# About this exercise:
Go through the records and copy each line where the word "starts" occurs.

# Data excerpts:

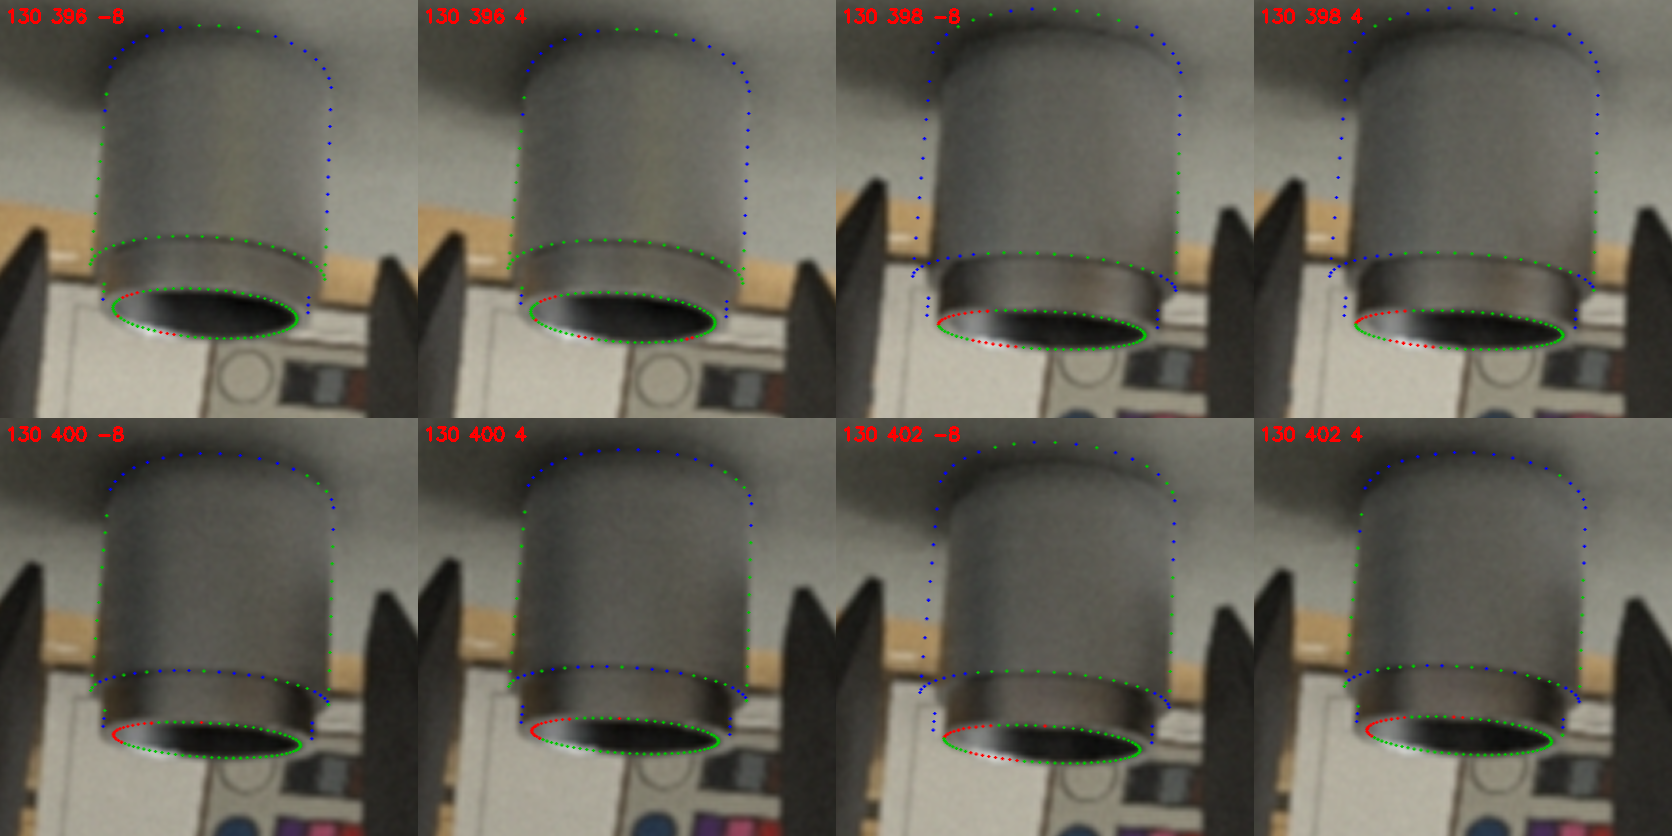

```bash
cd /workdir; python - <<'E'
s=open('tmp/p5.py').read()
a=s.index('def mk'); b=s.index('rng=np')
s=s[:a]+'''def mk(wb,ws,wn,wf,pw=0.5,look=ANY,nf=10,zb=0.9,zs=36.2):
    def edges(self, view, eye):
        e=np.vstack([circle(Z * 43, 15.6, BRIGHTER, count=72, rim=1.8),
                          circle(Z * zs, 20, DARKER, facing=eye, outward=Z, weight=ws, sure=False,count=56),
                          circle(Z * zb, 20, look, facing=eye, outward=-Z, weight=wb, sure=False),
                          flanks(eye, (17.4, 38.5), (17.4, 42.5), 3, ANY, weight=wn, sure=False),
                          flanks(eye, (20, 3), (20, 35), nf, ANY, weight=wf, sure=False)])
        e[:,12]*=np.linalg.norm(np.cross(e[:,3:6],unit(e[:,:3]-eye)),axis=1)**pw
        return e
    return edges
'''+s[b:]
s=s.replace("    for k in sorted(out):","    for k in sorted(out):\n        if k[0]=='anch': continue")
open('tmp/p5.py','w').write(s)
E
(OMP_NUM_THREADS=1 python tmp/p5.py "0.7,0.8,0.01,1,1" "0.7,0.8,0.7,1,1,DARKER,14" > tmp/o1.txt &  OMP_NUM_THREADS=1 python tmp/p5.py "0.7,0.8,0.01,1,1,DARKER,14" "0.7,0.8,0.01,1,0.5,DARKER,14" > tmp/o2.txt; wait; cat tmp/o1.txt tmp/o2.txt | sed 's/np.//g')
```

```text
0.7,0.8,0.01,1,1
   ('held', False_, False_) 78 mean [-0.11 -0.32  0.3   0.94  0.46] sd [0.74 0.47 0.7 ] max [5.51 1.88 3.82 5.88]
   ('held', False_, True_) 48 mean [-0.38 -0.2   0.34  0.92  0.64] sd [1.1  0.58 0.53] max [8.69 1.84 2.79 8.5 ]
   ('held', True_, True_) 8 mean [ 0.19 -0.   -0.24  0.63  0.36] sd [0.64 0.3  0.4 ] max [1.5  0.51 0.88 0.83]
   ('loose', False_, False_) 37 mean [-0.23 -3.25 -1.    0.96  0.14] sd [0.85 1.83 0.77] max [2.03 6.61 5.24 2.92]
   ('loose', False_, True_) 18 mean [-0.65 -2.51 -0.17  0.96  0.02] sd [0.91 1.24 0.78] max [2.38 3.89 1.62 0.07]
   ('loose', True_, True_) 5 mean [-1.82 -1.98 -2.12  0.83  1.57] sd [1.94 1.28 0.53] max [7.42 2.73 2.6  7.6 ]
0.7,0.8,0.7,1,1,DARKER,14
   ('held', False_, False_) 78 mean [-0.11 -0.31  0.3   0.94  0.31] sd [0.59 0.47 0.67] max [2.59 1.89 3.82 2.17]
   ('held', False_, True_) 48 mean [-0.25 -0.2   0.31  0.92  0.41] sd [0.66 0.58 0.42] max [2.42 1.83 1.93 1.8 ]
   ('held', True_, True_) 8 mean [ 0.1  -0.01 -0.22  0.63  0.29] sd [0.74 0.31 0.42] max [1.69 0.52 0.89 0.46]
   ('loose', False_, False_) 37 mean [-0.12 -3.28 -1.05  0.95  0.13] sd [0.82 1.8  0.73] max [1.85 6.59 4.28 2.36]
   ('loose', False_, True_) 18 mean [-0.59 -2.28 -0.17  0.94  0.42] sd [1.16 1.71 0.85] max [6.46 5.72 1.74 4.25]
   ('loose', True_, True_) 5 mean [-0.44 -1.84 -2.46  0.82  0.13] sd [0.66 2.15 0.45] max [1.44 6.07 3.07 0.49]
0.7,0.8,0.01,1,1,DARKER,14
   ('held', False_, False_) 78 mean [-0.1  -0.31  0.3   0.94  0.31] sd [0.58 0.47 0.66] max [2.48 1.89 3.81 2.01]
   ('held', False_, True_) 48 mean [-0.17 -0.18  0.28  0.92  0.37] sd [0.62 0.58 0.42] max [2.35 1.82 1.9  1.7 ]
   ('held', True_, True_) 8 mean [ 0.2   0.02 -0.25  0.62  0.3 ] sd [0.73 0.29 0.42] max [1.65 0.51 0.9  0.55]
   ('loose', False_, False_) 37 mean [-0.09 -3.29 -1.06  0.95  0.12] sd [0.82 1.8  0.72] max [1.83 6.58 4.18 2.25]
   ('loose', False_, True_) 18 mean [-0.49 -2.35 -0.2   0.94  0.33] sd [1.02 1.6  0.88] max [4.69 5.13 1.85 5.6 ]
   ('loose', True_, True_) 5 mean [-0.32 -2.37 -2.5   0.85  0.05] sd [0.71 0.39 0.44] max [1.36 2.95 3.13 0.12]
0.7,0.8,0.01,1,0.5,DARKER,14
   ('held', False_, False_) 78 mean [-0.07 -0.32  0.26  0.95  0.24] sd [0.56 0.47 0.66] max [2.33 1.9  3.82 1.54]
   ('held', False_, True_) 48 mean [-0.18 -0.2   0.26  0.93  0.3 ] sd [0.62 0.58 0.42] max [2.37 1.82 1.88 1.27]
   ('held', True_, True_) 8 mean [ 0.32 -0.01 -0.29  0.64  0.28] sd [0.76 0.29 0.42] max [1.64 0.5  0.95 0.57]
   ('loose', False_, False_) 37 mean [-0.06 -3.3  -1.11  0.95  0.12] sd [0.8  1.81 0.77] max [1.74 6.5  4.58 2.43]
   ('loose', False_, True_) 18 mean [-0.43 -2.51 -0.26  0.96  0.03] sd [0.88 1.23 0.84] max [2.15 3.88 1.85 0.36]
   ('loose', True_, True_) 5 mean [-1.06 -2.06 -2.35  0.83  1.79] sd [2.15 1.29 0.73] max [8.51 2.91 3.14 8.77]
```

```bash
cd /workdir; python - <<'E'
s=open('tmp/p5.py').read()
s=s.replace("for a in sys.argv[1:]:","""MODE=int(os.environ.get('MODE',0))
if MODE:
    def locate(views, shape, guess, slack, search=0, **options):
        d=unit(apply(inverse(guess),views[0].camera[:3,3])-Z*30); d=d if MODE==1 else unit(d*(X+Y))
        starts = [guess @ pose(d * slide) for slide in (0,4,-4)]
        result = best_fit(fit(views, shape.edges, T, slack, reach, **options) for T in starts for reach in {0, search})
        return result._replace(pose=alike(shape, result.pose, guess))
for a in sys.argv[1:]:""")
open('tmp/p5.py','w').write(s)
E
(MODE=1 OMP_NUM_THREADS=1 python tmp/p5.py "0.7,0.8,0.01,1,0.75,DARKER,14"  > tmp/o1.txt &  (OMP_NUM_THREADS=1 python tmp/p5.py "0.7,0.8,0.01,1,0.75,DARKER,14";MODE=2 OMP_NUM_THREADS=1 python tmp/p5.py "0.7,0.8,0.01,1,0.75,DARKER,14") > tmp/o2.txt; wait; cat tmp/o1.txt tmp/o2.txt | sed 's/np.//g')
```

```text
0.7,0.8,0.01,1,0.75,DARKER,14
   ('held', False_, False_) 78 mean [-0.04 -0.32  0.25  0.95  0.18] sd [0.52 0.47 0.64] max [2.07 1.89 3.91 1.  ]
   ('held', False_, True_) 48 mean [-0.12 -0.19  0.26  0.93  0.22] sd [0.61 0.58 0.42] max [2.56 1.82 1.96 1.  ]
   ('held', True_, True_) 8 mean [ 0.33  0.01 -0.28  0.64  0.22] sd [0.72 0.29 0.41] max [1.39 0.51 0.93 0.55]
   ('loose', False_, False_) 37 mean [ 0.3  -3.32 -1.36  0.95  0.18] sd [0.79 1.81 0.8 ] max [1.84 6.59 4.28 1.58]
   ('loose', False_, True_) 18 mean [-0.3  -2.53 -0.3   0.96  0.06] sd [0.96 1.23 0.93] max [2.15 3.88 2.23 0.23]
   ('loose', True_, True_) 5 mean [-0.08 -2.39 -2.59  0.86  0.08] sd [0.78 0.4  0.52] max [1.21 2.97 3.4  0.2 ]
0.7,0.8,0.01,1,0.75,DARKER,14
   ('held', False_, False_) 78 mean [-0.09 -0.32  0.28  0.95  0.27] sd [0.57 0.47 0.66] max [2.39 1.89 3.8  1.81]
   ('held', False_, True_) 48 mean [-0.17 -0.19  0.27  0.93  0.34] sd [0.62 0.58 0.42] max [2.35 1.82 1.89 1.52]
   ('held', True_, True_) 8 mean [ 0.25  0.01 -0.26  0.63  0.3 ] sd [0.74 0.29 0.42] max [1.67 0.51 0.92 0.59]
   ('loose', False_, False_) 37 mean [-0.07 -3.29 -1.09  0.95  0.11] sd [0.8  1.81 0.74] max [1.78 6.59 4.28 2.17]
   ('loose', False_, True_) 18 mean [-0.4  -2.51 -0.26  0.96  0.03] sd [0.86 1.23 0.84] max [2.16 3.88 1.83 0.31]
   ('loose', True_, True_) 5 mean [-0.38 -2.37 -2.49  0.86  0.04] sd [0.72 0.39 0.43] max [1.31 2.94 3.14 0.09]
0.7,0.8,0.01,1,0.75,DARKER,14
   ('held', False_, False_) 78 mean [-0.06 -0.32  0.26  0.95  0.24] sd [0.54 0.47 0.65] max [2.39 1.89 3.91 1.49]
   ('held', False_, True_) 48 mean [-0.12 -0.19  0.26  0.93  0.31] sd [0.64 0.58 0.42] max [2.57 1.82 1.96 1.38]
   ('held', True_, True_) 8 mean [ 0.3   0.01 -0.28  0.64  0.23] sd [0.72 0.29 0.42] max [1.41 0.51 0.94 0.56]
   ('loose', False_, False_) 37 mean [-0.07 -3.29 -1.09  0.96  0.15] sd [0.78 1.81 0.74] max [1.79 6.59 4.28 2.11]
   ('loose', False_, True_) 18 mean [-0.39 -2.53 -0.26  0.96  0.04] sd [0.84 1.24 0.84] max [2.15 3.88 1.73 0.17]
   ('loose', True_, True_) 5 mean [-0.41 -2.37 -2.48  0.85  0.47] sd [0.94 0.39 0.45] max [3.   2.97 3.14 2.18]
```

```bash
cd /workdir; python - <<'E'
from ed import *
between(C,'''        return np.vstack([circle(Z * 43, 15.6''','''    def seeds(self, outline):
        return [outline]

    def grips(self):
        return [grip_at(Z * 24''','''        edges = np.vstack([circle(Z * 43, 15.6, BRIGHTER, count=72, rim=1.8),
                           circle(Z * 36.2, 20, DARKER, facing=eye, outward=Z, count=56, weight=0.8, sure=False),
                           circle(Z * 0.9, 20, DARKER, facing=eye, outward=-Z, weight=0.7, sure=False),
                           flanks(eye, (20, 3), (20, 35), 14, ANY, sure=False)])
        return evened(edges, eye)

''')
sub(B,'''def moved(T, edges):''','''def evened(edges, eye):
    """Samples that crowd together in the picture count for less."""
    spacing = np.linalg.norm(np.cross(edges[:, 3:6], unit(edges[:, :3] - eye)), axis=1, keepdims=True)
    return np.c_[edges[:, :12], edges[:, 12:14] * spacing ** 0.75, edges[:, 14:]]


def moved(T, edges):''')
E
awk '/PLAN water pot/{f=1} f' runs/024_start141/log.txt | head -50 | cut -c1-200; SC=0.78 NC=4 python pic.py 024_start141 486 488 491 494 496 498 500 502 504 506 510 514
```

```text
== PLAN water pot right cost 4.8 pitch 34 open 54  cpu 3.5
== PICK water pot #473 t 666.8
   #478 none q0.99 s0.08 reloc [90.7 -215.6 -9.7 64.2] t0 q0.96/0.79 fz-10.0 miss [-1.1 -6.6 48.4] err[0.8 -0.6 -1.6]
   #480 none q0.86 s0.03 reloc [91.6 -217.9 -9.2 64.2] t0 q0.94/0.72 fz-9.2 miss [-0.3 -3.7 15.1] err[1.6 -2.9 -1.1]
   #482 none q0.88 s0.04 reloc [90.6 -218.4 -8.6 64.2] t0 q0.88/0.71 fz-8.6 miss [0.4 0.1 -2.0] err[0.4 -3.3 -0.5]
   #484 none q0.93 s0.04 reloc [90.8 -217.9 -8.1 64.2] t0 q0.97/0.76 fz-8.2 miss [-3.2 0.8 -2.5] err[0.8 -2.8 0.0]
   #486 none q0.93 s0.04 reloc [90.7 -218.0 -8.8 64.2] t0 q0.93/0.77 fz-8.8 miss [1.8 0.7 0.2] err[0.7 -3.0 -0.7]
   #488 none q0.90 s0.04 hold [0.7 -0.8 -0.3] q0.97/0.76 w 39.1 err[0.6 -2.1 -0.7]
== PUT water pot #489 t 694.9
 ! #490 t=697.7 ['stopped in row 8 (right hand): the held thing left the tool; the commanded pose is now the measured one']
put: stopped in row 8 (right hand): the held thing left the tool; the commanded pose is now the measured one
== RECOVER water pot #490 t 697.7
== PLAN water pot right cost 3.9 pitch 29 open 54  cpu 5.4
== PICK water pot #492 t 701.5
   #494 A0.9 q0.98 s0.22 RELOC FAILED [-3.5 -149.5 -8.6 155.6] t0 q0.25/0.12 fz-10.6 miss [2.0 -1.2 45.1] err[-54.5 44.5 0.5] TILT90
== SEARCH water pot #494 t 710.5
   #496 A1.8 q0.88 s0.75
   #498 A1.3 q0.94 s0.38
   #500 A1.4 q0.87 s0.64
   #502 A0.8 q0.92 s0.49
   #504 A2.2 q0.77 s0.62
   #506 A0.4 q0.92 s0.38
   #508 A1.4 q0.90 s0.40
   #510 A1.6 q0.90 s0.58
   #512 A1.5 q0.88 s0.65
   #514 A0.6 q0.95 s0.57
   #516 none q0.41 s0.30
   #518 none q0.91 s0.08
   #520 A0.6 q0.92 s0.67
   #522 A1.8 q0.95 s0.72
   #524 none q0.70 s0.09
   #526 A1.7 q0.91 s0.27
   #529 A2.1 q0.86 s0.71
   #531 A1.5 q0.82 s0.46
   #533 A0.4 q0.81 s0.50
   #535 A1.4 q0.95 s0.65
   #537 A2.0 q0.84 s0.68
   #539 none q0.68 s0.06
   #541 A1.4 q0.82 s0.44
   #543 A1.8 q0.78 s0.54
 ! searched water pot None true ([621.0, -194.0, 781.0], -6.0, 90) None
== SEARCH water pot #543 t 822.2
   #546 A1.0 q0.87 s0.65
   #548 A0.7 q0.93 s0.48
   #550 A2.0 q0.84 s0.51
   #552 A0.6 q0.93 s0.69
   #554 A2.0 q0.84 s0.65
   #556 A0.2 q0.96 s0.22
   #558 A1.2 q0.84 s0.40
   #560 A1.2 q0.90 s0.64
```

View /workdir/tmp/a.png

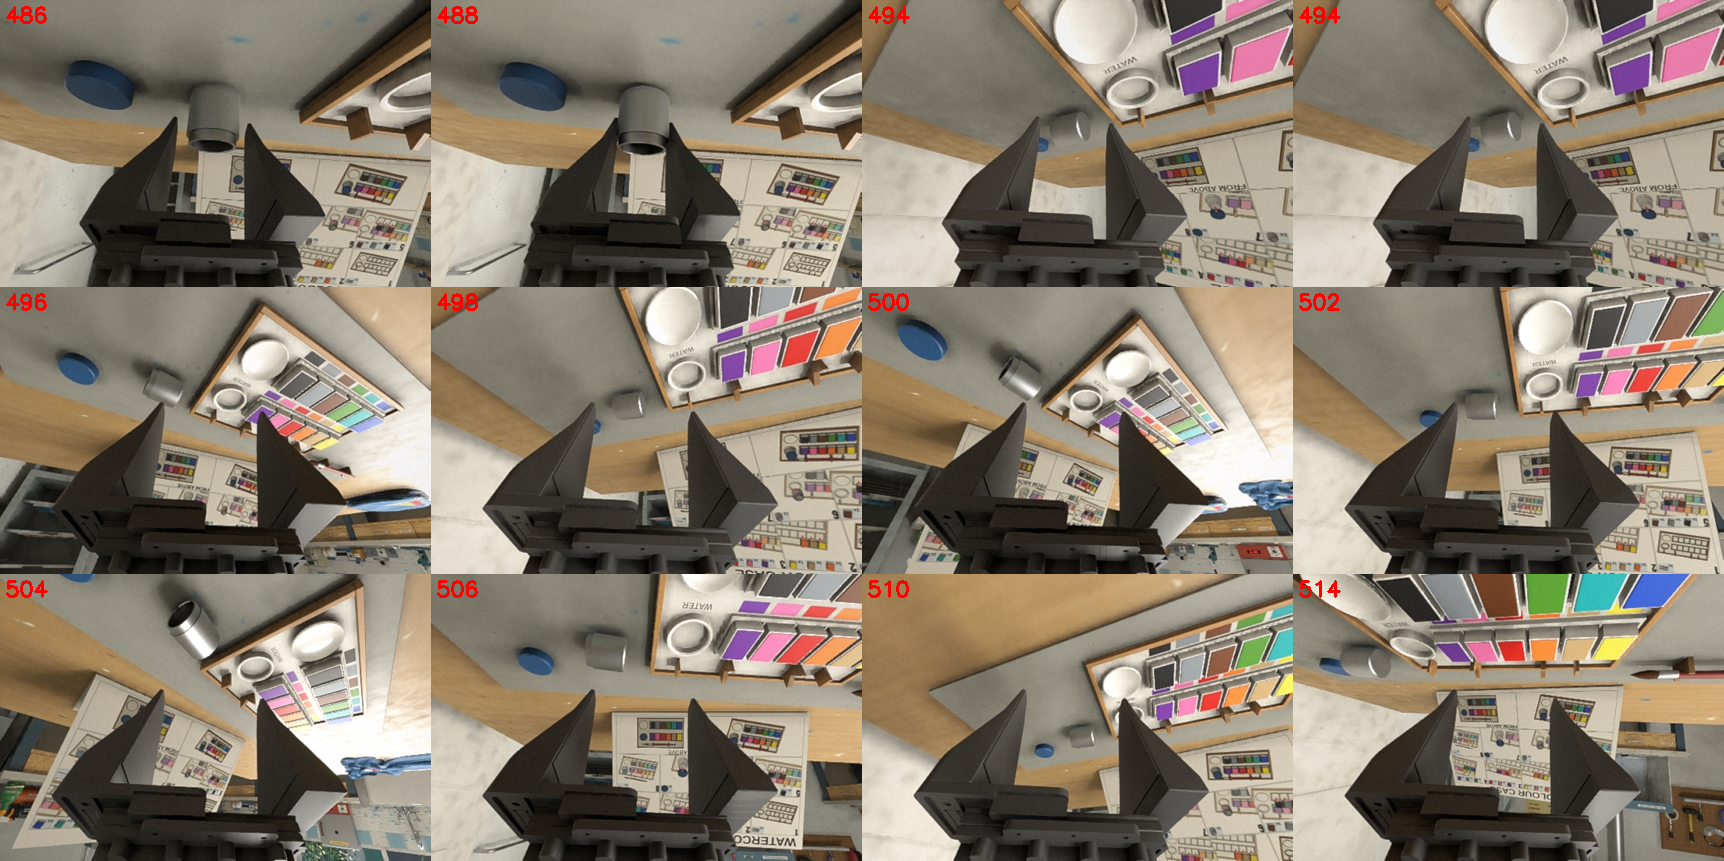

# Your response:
        starts = [guess @ pose(d * slide) for slide in (0,4,-4)]
        result = best_fit(fit(views, shape.edges, T, slack, reach, **options) for T in starts for reach in {0, search})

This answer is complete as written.